Google answers questions about the decision not to build alternate identifiers to replace third-party cookies. Find out what it means for advertisers.

Google Answers Advertisers’ Burning Questions About FLoC

We now know Google will not build out alternative identifiers to track individuals as they browse the web.

While Google’s March 3 announcement may not have come as a huge surprise, it did raise a lot of questions with advertisers as to what features they would lose and what future targeting options might look like.

Ginny Marvin, Google’s Ads Product Liaison, was gracious enough to answer some of those burning questions for us. 

It seems like there’s a lot of confusion around the Privacy Sandbox. Could you explain the privacy sandbox in layman’s terms?

Ginny Marvin (GM): The Privacy Sandbox was announced by Chrome in August 2019 (a ‘Sandbox’ is a testing environment). It is an effort to develop a set of standards in collaboration with the open web community to support a new approach to digital advertising that is privacy-centered. This approach doesn’t rely on third-party cookies.

As part of the Privacy Sandbox, there are currently a set of proposed APIs to support various monetization use cases such as interest-based advertising, ads measurement, reporting and other scenarios.

The API you’ve likely heard about most is called FLoC (Federated Learning of Cohorts). It is designed to enable interest group advertising without needing individual user profiles.

Users can be added to interest groups (cohorts) based on their browsing history, but the big difference is that cohorts are built within the browser using on-device processing to keep a person’s web history private on the browser. Recent results from tests of FLoC to reach in-market and affinity Google Audiences, for example, have proven comparable to third-party cookie signals.

You can see the work that’s happening collaboratively with the industry on the various API proposals in forums like the W3C.

How will advertisers be impacted by Google’ recent announcement that it won’t be building alternate identifiers to replace third-party cookies in 2022?
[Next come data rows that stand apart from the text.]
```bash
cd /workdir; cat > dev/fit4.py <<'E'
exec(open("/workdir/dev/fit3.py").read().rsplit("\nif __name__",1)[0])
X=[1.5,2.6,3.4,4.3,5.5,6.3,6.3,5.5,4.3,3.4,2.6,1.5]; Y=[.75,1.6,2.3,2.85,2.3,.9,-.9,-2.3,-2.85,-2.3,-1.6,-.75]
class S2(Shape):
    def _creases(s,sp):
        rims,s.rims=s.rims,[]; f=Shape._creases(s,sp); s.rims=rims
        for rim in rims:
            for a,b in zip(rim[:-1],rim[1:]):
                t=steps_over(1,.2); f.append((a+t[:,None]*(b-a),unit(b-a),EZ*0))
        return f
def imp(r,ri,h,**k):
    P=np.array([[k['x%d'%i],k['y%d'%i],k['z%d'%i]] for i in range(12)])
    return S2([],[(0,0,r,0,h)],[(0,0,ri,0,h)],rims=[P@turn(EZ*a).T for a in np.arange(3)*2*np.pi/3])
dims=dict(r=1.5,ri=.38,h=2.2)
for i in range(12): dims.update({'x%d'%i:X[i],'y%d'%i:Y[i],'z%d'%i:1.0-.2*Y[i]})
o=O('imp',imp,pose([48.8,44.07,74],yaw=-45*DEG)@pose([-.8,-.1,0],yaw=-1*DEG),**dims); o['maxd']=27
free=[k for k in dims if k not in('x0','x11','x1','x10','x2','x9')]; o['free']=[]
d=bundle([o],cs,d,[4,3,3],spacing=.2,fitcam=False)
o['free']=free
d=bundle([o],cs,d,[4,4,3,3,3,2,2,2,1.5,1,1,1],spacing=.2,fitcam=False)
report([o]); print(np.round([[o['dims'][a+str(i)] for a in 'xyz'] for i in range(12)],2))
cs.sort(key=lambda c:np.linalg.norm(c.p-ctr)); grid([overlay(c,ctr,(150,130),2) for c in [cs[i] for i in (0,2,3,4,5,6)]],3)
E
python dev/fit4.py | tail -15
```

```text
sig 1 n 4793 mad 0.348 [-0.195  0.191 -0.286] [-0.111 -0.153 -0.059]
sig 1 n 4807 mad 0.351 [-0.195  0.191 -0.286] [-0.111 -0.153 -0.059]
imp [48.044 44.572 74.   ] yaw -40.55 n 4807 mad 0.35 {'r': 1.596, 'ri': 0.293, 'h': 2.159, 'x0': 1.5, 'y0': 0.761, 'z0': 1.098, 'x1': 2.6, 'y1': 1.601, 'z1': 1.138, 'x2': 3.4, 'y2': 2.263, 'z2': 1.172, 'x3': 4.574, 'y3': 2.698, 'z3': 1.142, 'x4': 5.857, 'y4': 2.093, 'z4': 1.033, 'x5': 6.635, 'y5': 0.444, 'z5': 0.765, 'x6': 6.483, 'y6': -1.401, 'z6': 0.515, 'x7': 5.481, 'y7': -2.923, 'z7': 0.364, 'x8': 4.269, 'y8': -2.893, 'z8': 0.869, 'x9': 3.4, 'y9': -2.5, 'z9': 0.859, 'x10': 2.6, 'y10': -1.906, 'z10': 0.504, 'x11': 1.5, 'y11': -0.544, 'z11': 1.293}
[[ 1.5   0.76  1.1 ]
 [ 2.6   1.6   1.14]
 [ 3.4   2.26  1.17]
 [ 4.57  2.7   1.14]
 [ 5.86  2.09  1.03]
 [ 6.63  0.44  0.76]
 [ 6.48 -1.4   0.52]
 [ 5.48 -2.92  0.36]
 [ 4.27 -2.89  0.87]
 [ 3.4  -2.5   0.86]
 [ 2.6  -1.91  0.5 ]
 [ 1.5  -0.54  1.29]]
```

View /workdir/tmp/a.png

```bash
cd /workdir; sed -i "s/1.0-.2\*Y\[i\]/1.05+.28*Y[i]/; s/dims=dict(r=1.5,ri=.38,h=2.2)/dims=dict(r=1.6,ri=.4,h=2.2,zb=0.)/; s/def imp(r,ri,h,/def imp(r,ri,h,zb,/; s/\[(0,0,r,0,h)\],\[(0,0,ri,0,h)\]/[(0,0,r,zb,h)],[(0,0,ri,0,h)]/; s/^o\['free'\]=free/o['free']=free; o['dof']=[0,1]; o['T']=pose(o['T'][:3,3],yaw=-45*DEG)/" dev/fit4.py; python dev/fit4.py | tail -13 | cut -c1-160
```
GM: The impact is that Google Ads buying tools are not planning to build or use new identifiers including PII that track individuals as they browse across the web once support for 3rd party cookies is phased out.

Instead our web offerings will be powered by the Privacy Sandbox. Where there is not a first-party relationship, Google Ads buying tools will use APIs from the Privacy Sandbox to enable relevant ads and measure effectiveness. There is still work and testing to be done, but the aim is to continue to deliver advertiser outcomes and publisher monetization while prioritizing user privacy.

For audience targeting options that will be impacted, can you share insights into how they are being impacted and what they might look like in the future?

GM: Marketers will be able to use their own technology to identify high value FLoC IDs (each FLoC cohort will have an ID associated with it), and we expect ad tech platforms (including Google Display & Video 360) will accept such ID lists as seed lists for targeting and audience expansion.

The product design for these functions is in early stages, and we’ll be working with industry partners and clients to gather feedback as designs progress in Q1 and Q2 this year.

Q: Will website remarketing still be available for advertisers in 2022?

GM: One of the more lively discussions in the W3C regarding the Privacy Sandbox is how to enable the remarketing use case without the use of third-party cookies.

Last year, Chrome first introduced the TURTLEDOVE proposal to allow an advertiser, publisher or ad tech company to leverage their own first-party data, such as consumers who visited their website, to inform ads a consumer might see.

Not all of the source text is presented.